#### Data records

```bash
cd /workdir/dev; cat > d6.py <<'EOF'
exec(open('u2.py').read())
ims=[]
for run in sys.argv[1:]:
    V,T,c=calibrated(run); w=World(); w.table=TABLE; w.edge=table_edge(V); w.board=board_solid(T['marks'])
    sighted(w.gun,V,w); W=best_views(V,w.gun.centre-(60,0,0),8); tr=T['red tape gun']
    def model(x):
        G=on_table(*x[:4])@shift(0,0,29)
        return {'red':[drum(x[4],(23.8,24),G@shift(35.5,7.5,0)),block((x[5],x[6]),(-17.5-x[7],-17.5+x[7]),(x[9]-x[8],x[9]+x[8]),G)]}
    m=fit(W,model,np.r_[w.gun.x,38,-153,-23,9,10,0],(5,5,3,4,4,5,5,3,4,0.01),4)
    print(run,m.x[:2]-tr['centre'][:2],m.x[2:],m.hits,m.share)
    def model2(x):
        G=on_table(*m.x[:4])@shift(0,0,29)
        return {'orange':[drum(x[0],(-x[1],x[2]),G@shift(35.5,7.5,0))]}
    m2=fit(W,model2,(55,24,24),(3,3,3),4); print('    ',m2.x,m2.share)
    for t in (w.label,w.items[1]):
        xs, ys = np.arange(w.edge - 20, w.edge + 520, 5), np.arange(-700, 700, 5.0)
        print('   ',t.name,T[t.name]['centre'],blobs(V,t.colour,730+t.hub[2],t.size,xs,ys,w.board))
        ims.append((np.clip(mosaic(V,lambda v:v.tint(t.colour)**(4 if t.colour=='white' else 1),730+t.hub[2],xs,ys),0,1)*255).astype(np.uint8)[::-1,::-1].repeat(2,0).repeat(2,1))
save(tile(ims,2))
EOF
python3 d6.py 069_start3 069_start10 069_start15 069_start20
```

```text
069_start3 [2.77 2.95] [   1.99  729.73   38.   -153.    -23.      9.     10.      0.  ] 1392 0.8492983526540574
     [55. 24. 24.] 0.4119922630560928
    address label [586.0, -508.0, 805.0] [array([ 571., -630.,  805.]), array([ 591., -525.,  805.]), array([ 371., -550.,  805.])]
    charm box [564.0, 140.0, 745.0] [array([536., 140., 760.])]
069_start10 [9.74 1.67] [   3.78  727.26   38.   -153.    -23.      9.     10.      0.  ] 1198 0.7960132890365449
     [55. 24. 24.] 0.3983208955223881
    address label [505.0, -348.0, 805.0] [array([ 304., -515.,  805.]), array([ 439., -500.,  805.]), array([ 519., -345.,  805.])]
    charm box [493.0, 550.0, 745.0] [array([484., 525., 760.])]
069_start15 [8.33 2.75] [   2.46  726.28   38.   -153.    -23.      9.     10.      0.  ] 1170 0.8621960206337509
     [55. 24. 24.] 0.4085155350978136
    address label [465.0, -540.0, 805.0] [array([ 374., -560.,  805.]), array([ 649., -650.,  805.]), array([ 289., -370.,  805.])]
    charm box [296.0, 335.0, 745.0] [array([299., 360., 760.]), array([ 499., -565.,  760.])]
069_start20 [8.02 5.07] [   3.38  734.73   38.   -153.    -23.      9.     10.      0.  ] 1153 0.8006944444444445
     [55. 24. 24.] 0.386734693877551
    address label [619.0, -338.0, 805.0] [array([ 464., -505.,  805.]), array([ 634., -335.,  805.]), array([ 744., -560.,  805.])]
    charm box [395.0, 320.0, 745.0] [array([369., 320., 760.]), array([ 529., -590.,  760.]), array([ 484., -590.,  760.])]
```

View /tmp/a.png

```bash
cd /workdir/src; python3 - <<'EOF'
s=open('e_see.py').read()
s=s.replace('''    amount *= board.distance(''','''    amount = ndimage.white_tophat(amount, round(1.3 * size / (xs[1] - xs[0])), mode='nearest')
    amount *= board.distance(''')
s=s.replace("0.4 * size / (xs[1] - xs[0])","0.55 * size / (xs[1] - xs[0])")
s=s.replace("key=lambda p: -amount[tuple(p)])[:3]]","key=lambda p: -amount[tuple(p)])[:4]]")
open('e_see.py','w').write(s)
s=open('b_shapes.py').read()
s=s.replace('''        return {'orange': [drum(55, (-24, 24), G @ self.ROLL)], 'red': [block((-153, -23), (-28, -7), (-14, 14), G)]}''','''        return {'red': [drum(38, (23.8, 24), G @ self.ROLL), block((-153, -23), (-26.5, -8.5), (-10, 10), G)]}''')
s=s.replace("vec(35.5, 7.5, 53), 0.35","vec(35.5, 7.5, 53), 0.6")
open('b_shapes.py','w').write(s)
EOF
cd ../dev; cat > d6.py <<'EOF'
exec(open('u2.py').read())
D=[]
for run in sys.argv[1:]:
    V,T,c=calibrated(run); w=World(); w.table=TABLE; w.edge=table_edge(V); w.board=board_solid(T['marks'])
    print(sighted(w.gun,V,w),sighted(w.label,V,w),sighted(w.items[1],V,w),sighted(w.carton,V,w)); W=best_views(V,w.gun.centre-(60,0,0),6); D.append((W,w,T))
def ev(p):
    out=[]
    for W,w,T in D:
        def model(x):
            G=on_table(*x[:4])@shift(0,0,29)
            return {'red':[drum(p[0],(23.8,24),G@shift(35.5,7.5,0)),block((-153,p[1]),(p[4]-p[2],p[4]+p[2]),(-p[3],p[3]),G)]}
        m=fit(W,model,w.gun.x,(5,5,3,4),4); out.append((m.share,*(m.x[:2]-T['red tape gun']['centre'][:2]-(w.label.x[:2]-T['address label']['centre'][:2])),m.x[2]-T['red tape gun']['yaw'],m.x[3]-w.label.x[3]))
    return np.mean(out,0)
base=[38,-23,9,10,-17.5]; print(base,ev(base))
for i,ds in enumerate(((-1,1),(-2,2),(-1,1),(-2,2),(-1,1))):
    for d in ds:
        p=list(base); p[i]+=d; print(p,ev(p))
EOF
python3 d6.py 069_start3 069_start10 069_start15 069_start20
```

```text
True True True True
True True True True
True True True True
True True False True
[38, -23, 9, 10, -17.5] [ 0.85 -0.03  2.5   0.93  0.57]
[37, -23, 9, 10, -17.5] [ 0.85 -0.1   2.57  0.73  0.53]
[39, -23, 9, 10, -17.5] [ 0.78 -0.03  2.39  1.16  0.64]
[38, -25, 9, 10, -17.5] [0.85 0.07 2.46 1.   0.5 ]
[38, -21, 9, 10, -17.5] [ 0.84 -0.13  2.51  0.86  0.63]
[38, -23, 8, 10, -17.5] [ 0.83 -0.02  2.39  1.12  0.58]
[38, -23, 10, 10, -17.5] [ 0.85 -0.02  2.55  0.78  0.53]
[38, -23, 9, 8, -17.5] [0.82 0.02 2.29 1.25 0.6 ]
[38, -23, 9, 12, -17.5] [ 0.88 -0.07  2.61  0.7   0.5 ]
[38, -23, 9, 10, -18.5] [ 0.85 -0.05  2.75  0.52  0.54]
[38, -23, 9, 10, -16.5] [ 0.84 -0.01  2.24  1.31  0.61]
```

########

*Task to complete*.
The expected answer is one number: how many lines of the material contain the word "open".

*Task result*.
6